Mount St. Helens: A world apart?

  • Coldwater Lake, created when landslide debris blocked stream outlets during the 1980 Mount St. Helens eruption.

    Lisa Song
  • New plants take root in the hummocks region of St. Helens.

    Lisa Song
  • One of Crisafulli's field assistants measures a frog. Amphibians have been quick to colonize the post-eruption landscape.

    Lisa Song
  • An exhibit at the Mount St. Helens Johnston Ridge Observatory. Red lights indicate the direction of the 1980 eruption landslide.

    Lisa Song

The hummocks of Mount St. Helens' northern slope look decidedly haphazard. Barren, knuckle-shaped hills alternate with groves of red alder. A straggly willow grows from a mound of rocky soil. Patches of yellow moss are broken by wild strawberry blossoms and the occasional flare of red paintbrush. The effect is unsettling, as if the landscape were the result of a giant habitat-components lottery.

Seated on the banks of a small pond in mid-May, ecologist Charlie Crisafulli stuffs a frog into a sandwich bag. "Trap three," Crisafulli says to a field assistant taking notes. He holds a ruler to the animal and gently pinches it so its limbs splay out. "Length of 152 (millimeters), and snout, vent, 74 (millimeters). We have a bulbous male."

Crisafulli releases the frog into the murky water with a plop. Twenty-four hours ago, his team planted funnel traps in six different ponds; now, they're cataloguing the captured amphibians.

In the 31 years since a volcanic eruption obliterated the mountain's forests and showered its lakes with burning debris, amphibians have returned with astounding speed. The Western toad and Pacific treefrog led the way, and by 1990, all the pond-dwelling amphibians that typically inhabit southern Washington's Cascade Range were somewhere on the volcano. Part of that abundance is due to the post-eruption environment: It's taken longer for predators to return, and there's less competition for habitat. It also helps that the hummocks region lies within the Mount St. Helens National Volcanic Monument, a 110,000-acre area around the summit where the landscape has been left mostly untouched. It's essentially a living laboratory of how an ecosystem recovers without human tinkering.

That's the theory, anyway. But the monument has never truly stood in isolation; its borders are dotted with timber farms and its rivers flow past a fish hatchery and several towns. As a result, human-influenced changes have sometimes clashed -- and blended -- with the mountain's "natural" recovery. A push here, a snip there, and what has emerged is a landscape of surprises, one that blurs the line between expected regrowth, deliberate engineering and random chance.

In 1979, St. Helens was postcard-perfect, a snow-capped cone rising 9,700 feet above southern Washington. Over 500,000 people visited that year to hike, hunt, camp and fish. Farther downslope, the mountain hosted a thriving timber industry.

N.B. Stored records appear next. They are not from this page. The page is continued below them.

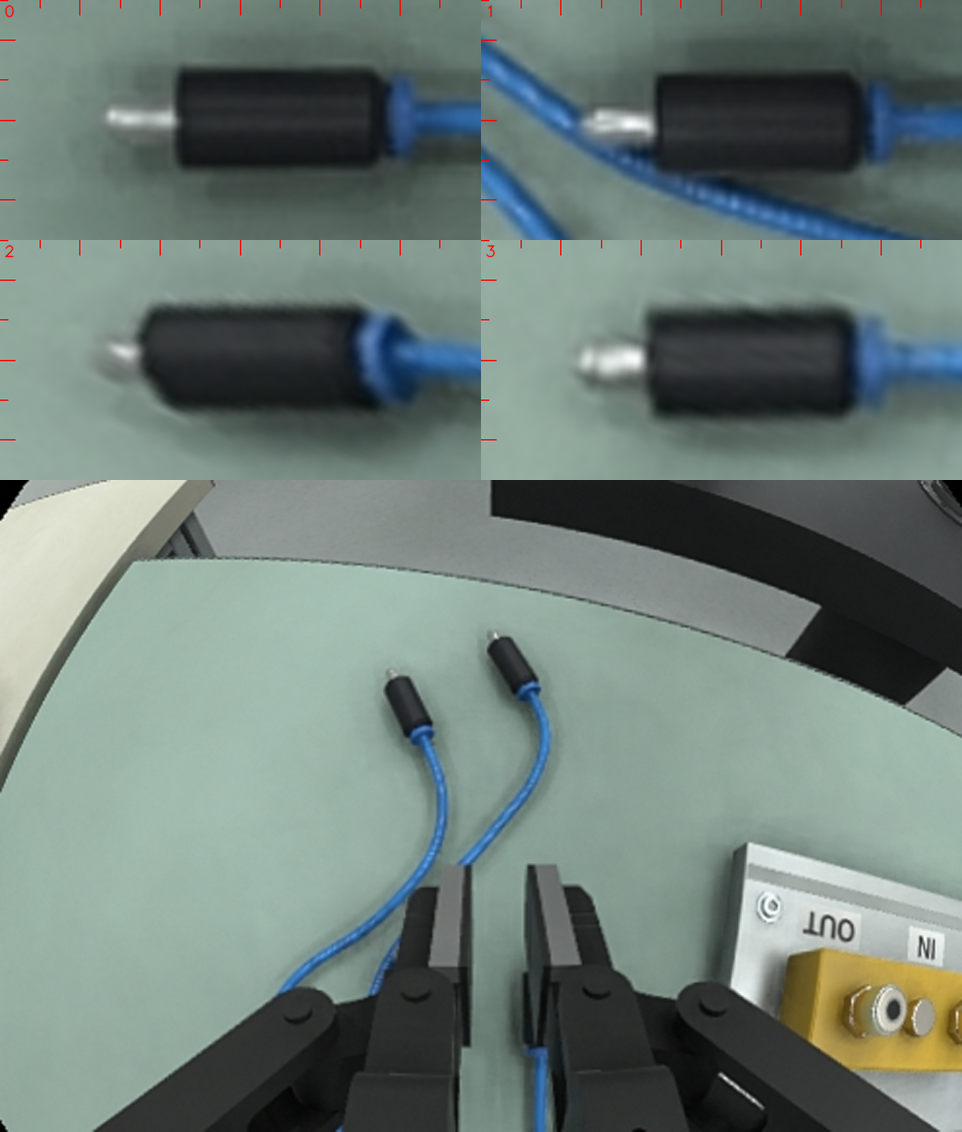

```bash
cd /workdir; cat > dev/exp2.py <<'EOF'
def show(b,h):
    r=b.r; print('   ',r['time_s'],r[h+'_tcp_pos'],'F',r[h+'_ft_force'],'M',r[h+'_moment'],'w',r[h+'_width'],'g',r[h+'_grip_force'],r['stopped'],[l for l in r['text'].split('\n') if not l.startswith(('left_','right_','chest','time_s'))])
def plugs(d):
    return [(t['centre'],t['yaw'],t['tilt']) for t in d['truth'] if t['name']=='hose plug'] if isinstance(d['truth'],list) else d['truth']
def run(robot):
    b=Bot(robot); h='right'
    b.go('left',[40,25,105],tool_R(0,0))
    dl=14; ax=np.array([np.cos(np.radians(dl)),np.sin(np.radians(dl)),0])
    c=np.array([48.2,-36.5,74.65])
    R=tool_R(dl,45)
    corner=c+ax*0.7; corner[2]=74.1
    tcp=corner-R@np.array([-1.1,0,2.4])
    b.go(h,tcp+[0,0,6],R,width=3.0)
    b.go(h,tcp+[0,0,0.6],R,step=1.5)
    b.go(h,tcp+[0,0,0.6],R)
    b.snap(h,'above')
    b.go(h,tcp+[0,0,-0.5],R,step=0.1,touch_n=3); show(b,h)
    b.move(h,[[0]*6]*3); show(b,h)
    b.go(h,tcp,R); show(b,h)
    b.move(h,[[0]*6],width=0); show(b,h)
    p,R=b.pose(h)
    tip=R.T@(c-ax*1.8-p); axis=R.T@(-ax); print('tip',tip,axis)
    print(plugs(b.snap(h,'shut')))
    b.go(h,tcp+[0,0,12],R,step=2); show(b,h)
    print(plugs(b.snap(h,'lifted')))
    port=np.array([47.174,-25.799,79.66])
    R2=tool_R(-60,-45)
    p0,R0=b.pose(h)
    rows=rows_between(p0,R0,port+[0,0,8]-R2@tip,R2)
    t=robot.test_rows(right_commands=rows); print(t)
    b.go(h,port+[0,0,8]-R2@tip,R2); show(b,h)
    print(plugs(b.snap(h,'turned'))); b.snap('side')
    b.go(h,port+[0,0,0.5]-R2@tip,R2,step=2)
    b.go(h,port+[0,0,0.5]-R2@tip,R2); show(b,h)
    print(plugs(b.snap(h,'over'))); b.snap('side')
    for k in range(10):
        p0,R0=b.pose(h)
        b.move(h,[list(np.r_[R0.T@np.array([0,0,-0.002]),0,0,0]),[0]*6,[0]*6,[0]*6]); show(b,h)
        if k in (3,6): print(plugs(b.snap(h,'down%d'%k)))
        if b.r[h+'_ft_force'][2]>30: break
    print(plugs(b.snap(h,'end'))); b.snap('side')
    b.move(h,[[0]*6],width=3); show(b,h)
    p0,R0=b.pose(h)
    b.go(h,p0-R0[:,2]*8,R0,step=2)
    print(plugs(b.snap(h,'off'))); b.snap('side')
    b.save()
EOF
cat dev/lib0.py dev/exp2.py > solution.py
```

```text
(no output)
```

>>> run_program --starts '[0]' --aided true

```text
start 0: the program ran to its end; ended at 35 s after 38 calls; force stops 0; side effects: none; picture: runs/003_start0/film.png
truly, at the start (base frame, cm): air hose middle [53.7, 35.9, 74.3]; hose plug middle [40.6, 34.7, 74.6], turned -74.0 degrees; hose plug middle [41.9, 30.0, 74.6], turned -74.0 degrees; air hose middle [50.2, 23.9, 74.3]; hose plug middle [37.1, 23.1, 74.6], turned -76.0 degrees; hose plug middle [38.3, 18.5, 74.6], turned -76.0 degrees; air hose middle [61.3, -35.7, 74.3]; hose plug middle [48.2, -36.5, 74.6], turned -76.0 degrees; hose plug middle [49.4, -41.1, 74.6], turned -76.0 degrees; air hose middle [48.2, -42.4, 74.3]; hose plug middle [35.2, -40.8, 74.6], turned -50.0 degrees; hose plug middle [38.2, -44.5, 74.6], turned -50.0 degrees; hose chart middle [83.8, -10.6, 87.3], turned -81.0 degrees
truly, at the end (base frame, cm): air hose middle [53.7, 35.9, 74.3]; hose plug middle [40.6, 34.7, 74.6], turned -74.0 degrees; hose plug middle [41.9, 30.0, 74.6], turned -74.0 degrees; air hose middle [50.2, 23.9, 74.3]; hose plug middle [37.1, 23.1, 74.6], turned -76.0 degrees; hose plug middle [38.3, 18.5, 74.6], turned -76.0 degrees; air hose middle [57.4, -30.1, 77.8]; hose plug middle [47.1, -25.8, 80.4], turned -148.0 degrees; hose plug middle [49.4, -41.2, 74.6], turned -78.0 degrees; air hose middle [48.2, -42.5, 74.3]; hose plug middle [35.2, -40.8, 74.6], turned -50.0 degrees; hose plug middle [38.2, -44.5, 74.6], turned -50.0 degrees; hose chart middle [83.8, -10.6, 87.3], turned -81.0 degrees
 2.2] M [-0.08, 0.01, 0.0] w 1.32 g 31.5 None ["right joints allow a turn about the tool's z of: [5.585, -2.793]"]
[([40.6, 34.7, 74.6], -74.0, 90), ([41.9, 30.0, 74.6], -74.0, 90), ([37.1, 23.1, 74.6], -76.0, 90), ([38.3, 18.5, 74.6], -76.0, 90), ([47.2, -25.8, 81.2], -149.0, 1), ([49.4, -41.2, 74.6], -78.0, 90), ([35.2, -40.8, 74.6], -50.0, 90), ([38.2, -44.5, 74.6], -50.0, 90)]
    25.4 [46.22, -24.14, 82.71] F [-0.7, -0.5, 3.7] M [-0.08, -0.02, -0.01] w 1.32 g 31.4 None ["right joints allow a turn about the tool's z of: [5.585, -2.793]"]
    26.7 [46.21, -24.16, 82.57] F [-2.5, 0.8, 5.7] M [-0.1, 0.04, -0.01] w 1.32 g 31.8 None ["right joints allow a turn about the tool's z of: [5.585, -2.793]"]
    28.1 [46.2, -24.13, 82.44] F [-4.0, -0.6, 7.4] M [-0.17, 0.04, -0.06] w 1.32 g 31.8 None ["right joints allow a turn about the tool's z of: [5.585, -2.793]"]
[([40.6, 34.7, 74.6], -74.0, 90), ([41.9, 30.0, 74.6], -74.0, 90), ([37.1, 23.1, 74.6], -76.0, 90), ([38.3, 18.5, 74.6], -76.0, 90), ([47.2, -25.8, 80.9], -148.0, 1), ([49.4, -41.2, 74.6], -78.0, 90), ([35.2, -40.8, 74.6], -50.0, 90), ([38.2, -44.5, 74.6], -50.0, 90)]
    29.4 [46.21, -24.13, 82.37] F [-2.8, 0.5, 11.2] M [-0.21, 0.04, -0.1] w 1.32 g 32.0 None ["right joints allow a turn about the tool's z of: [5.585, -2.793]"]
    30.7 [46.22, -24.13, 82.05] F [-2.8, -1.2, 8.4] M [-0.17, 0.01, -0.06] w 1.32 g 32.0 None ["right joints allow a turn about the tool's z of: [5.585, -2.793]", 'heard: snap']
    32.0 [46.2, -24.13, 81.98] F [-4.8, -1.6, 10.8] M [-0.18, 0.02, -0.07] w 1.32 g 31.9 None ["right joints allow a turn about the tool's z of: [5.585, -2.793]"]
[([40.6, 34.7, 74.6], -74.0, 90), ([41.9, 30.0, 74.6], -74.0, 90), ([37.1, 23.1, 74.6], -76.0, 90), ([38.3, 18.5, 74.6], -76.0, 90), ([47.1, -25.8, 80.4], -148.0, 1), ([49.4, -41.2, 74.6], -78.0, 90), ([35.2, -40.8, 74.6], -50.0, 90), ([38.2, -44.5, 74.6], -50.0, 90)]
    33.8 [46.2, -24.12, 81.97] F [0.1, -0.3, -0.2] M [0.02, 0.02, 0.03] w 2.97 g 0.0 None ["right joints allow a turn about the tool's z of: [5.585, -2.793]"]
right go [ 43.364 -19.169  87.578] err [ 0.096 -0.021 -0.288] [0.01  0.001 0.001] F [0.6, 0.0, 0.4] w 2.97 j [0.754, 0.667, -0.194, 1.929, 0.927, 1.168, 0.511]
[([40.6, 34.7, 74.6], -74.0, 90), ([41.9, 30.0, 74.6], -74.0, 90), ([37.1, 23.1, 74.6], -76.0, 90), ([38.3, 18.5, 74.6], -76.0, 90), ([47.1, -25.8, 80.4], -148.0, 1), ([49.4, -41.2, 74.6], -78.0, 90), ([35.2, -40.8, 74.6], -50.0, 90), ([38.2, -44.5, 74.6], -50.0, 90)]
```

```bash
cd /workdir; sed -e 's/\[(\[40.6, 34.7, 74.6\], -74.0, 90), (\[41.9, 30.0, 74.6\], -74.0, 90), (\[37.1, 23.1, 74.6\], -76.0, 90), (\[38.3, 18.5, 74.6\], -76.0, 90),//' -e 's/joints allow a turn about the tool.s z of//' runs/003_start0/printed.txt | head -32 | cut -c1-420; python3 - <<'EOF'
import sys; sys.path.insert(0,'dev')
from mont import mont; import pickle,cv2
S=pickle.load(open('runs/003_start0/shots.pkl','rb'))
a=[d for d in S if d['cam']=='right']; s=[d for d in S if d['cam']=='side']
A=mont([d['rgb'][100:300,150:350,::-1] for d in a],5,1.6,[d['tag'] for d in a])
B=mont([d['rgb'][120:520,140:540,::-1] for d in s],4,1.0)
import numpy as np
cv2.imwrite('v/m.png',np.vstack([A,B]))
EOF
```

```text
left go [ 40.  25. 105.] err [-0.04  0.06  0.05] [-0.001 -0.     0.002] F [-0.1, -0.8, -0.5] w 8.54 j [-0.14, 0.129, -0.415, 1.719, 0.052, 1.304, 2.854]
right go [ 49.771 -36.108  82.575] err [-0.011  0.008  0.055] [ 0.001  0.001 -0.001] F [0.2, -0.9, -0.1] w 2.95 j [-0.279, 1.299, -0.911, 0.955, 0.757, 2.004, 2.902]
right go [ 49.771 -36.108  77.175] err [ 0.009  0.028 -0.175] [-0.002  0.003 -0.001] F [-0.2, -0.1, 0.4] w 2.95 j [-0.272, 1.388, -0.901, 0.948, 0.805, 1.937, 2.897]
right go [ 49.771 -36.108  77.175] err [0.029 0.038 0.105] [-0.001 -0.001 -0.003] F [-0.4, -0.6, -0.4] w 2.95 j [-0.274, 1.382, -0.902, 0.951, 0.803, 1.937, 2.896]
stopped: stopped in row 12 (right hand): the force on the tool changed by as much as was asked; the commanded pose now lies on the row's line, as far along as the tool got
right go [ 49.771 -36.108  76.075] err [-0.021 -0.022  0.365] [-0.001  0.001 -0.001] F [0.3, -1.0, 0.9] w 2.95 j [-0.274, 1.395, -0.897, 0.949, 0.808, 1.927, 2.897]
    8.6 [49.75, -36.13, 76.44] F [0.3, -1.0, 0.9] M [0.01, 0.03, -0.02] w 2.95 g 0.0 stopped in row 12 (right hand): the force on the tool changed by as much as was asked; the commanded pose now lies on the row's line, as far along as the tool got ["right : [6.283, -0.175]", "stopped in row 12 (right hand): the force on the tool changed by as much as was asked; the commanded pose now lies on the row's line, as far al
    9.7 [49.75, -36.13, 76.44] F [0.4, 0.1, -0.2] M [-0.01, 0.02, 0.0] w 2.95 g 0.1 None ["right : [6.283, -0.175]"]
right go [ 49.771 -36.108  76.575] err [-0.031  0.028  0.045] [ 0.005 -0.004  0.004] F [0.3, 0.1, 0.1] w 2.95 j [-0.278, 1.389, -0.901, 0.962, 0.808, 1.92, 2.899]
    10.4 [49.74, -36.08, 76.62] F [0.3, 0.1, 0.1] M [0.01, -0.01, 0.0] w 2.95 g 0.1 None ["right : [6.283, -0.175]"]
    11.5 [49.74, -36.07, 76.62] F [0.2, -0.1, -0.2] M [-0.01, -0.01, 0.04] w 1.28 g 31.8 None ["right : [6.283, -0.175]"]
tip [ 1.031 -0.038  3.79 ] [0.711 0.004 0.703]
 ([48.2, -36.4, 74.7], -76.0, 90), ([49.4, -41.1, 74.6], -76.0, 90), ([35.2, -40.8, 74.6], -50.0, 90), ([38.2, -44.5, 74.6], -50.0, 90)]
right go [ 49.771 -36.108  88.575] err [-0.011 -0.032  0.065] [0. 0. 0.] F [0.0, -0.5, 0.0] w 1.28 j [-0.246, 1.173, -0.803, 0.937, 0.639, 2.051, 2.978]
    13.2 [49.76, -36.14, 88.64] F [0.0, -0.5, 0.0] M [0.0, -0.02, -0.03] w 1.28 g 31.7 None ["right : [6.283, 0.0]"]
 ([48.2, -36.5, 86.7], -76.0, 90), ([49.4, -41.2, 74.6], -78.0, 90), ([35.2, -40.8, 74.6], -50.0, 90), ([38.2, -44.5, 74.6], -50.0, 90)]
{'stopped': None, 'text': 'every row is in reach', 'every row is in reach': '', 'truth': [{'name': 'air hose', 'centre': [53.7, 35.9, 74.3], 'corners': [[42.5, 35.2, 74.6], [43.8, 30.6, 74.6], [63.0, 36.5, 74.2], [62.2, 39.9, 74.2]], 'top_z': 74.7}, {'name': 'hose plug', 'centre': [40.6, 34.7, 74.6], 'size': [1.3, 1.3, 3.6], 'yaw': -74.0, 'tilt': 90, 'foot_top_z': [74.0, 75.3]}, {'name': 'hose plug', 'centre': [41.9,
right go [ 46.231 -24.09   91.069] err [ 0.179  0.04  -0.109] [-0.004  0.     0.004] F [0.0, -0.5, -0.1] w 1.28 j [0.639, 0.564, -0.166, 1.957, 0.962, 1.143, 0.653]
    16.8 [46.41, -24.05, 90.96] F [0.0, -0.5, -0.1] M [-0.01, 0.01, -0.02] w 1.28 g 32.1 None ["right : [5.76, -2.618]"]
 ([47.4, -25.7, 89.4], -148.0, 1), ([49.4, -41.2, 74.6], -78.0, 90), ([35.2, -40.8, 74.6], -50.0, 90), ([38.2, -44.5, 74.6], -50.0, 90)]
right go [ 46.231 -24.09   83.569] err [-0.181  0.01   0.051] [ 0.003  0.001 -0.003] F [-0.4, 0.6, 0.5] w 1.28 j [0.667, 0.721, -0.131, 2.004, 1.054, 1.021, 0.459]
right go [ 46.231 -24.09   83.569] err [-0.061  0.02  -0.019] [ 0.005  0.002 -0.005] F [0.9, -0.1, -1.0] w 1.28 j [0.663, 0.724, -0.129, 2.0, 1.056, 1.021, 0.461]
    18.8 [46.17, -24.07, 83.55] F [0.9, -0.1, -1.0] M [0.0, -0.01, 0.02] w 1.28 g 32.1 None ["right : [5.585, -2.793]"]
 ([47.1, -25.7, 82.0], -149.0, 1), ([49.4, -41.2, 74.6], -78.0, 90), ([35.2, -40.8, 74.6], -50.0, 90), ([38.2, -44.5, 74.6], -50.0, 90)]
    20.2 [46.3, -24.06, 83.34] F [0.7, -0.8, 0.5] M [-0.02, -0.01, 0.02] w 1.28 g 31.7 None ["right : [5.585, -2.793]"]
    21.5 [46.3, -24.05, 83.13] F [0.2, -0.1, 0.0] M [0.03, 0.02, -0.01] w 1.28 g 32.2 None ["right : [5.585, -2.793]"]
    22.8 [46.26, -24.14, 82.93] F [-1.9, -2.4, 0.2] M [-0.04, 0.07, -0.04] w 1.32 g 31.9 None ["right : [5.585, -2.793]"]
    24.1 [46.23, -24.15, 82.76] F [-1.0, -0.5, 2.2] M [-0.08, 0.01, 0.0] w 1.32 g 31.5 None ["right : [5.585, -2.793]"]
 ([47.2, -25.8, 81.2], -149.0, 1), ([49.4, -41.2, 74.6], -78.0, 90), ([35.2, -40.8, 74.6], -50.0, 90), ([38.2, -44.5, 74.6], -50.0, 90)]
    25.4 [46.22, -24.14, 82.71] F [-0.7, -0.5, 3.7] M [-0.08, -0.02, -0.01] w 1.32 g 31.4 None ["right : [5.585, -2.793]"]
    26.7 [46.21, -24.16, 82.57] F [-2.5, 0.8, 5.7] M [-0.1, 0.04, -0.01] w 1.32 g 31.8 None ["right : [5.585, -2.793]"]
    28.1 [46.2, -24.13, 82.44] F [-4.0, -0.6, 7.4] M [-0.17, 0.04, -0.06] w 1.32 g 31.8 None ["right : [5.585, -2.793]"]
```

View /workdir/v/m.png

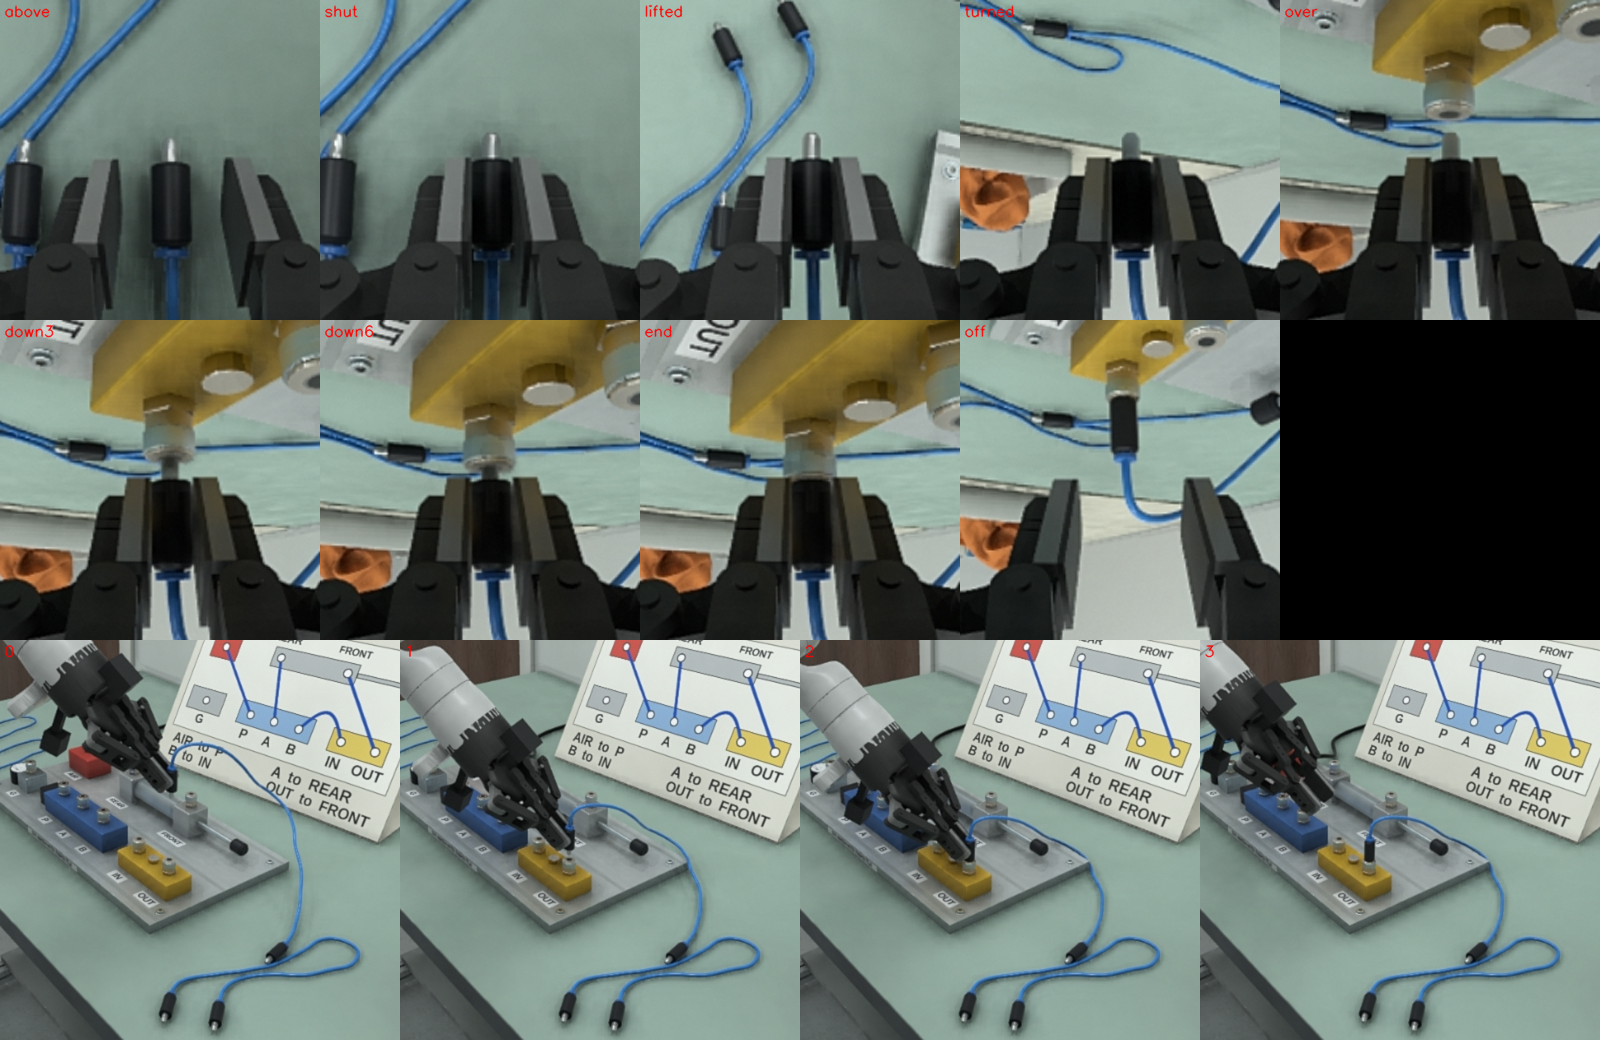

The earthquakes began in March of 1980. For two months they rocked the mountain, as magma pushed its northern slope outward. Then, on May 18, that slope collapsed in the biggest landslide in recorded history. A mixture of steam, rocks and hot gas exploded sideways from the crater, charging down the mountainside and prompting huge mudflows as it melted ice and snow.

The mountain's lush, coniferous forests were flattened. Fifty-seven people died, and nearby communities feared further damage from subsequent landslides. Many thought it would be decades before the mountain resembled its former self. But the volcano was also a scientific gold mine, and in 1982, Congress passed the National Volcanic Monument Act. Everything within the new monument -- which encompassed some of the worst-hit federal, state and private lands -- became Forest Service land, necessitating complex land swaps. Although the monument is open to the public, mining and tree harvesting were banned within its borders, along with off-road motor vehicles. Some 25 percent of the monument received further protection as a research area where visitors are restricted to specific trails. So it was that the monument became a haven for science, education and recreation, allowing "geologic forces and ecological succession to continue substantially unimpeded."

Today, the contrast between the monument and its surroundings is absolute. Thick conifers turn the slopes of bordering Weyerhaeuser lands a uniform dark green; metal signs along the road read Planted 1992; Planted 1986; Planted 2001. Meanwhile, the monument is a checkerboard of habitats,  each marking a different stage of ecological recovery: dazzling fields of wildflowers, a barren pumice plain, saplings in the hummocks. For Crisafulli, it's this diversity that makes the monument special: Because of the sheer variety of available niches, it may now be more biologically diverse than before the eruption. That's partly why Crisafulli has worked on the mountain since 1980, first as a graduate student monitoring the return of small mammals, then later as an ecologist with the U.S. Forest Service.